Foi proferido saneador-sentença que julgou a ação procedente, declarou a nulidade do contrato celebrado entre autora e ré e determinou a restituição pela ré à autora, da quantia de € 14.999,00 pela mesma entregue por força da celebração do contrato.
Tendo a ré interposto recurso, veio a ser proferido Acórdão neste Tribunal da Relação, que julgou procedente a apelação e anulou a decisão recorrida, determinando “que seja convocada audiência prévia com identificação, no despacho respetivo, dos fins a que se destina, ou que sejam notificadas as partes para se pronunciarem por escrito quanto à matéria de que se pretende conhecer e que não foi debatida nos articulados, identificando-a no despacho respetivo, ao abrigo do disposto no artigo 597.º do CPC” O processo baixou à 1.ª instância, tendo aí sido proferido o seguinte despacho: “Em obediência ao doutamente decidido, com vista a assegurar o exercício do contraditório por escrito, nos termos do disposto no artigo 597.º do CPC, notifique as partes para que, no prazo de dez dias, se pronunciem sobre a nulidade do contrato objeto dos autos, por indeterminabilidade e impossibilidade do seu objeto, designadamente quanto ao seu fim de que a ré fornecesse à autora, através do programa “Abundância Ilimitada em 12 meses”, e mediante o pagamento da quantia de 14.999,00€, condições para que esta pudesse proceder à “criação da vida de sucesso e abundância plena”, ensinando-a “a identificar, remover e transformar os bloqueios que impedem a participante de atrair e criar abundância e sucesso em todas as áreas da vida, potenciando a essência e a conexão ao seu plano de alma” e fornecendo-lhe “ferramentas, recursos e estratégias que permitem continuar a desbloquear e conquistar a abundância durante toda a vida” Cumprido o contraditório, foi elaborado saneador-sentença que julgou a ação procedente, declarou a nulidade do contrato celebrado entre a autora e a ré e determinou a restituição, pela ré à autora, da quantia de € 14.999,00 pela mesma entregue por força da celebração do contrato.
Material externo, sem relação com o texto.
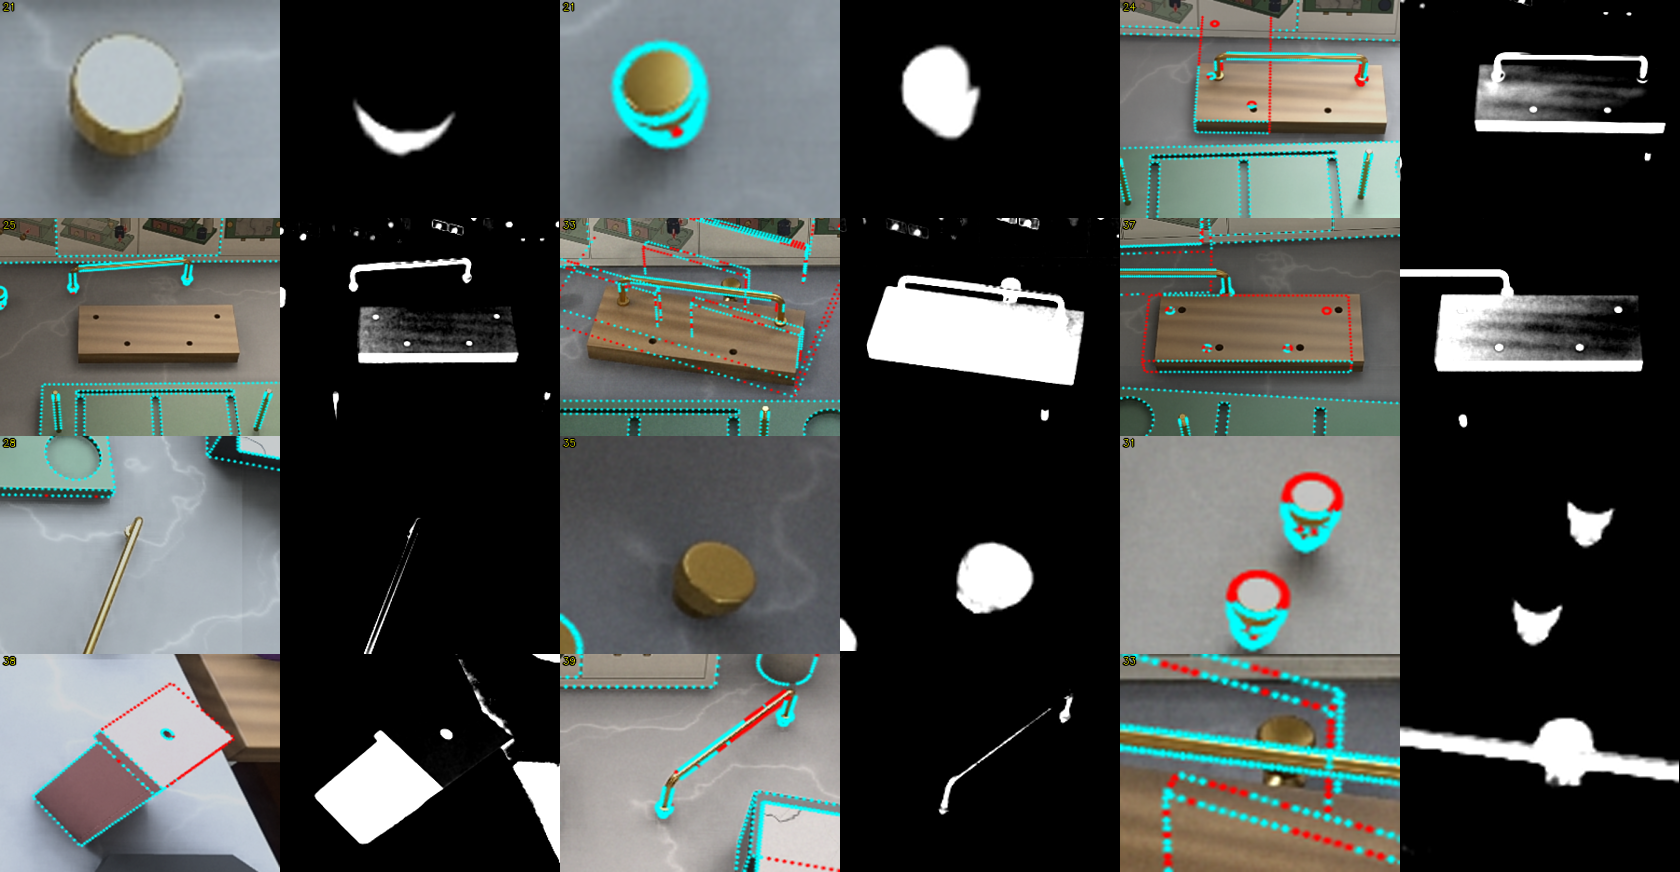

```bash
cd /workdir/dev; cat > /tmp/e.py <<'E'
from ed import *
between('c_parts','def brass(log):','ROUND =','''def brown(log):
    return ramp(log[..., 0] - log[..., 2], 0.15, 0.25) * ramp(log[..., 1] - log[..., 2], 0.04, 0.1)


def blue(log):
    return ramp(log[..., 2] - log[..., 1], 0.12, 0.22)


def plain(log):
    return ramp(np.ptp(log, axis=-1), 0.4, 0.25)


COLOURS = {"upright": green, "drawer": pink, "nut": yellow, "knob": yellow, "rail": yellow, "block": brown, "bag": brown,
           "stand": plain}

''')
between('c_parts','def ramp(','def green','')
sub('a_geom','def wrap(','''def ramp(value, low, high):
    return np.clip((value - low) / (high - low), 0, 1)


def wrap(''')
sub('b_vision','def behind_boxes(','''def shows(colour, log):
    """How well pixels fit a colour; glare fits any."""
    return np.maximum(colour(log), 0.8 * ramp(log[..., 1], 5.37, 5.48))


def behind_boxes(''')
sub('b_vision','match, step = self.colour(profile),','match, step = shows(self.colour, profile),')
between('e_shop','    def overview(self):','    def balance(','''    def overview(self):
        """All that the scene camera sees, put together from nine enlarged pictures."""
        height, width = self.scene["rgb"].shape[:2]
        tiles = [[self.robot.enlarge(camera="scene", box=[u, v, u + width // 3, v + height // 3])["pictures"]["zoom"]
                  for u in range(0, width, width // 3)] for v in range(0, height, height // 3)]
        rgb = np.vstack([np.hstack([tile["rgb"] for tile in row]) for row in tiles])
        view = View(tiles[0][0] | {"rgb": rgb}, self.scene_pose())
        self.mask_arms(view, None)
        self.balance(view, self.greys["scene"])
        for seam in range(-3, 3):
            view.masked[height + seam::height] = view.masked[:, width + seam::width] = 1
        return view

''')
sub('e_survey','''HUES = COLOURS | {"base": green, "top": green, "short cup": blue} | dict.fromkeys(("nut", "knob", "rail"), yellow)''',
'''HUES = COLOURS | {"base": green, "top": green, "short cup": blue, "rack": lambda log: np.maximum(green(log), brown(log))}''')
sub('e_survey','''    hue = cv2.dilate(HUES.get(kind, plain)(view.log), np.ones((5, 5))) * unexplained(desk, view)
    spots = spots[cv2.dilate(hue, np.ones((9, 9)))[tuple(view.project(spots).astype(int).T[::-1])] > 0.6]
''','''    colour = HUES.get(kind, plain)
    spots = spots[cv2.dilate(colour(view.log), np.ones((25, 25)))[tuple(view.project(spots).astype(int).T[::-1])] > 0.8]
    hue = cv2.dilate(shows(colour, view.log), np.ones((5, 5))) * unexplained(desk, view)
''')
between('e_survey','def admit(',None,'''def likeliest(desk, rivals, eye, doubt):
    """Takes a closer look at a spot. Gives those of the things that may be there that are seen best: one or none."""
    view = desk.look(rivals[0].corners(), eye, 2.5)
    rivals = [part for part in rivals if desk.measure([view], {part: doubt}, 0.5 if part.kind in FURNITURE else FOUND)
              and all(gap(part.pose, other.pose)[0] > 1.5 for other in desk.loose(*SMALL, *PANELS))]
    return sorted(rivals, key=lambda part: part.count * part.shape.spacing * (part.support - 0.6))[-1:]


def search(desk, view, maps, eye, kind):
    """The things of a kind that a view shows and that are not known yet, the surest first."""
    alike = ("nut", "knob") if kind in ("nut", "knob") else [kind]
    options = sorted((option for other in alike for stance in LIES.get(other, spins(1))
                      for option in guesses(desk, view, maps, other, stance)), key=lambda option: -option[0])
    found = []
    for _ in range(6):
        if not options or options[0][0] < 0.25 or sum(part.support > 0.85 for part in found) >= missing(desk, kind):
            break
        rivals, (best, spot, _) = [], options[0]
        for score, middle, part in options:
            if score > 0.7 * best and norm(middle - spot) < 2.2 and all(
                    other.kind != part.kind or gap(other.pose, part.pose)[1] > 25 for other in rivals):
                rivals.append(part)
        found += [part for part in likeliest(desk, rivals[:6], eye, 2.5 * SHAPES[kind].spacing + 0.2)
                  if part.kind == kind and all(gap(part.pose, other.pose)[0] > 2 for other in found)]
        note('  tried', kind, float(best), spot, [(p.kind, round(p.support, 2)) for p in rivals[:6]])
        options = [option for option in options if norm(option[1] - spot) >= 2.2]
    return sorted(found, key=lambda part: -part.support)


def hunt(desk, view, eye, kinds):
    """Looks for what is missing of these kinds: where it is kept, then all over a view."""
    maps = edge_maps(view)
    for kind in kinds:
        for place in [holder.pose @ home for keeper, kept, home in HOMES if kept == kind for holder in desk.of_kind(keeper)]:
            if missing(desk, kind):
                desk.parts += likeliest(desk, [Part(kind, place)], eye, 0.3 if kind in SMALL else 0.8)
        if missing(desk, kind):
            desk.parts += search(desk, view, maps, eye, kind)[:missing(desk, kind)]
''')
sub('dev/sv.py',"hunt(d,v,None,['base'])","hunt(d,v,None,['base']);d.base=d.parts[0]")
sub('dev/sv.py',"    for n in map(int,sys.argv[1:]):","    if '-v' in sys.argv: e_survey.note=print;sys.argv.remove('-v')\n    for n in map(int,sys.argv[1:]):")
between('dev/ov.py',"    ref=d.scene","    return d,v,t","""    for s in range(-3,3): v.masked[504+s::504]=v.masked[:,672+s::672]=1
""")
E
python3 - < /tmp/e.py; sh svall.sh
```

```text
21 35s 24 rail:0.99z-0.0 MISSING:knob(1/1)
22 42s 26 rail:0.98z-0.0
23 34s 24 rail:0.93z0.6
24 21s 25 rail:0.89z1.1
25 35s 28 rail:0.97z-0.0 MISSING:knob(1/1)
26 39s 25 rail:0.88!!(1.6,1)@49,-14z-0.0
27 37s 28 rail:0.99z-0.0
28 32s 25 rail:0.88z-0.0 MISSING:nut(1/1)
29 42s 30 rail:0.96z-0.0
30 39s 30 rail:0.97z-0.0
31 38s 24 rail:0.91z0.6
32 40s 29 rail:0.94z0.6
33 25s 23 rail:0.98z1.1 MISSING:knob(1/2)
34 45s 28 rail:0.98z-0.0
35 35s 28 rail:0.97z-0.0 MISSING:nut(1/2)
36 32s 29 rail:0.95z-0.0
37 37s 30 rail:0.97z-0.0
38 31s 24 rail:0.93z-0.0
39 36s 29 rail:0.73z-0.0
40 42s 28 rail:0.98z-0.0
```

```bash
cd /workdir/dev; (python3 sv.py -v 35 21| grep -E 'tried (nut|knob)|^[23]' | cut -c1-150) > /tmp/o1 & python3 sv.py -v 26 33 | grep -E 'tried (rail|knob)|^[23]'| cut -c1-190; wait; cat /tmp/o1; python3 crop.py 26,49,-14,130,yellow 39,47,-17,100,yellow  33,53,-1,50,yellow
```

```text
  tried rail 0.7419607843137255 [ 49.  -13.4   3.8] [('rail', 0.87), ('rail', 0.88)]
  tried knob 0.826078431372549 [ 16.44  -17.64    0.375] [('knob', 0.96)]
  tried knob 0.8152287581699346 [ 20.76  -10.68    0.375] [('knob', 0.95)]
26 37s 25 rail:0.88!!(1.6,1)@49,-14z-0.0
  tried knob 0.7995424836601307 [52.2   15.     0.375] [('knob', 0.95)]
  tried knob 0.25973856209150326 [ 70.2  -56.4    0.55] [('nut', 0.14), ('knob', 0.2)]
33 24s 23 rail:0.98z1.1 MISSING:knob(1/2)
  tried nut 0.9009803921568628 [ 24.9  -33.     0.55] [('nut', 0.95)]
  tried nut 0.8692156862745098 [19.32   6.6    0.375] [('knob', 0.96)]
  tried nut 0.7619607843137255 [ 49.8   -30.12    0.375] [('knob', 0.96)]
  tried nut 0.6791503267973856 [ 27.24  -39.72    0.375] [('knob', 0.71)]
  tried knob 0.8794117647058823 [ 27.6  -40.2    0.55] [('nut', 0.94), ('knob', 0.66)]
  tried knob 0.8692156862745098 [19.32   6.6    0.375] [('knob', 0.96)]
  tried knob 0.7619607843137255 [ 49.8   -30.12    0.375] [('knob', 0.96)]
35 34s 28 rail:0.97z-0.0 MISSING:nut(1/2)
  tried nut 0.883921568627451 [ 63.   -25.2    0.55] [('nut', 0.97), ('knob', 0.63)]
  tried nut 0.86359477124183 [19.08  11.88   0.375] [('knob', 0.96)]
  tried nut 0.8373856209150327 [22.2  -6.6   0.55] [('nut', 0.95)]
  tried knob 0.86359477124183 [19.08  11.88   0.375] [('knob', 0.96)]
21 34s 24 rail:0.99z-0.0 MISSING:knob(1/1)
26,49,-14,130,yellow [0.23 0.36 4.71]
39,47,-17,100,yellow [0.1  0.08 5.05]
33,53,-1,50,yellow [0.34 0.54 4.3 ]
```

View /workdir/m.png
A ré interpôs recurso, tendo finalizado a sua alegação com as seguintes Conclusões: I) O Tribunal a quo já antes havia proferido Saneador-Sentença – que veio a ser anulado por preterição de audiência prévia por este venerando Tribunal – o que obrigou a Mmª Juiz a quo a notificar as partes para se pronunciarem por escrito sobre a nulidade do contrato objeto dos autos, por indeterminabilidade e impossibilidade do seu objeto.
II) Contudo, e conforme já se deixava antever pelo teor do seu despacho datado de 20.04.2022, através do qual notificou as partes para exercerem o seu direito ao contraditório por escrito, o tribunal a quo proferiu novo Saneador-Sentença, em nada alterando o sentido do previamente decidido, havendo-se cingido tão somente ao cumprimento de uma mera formalidade legal.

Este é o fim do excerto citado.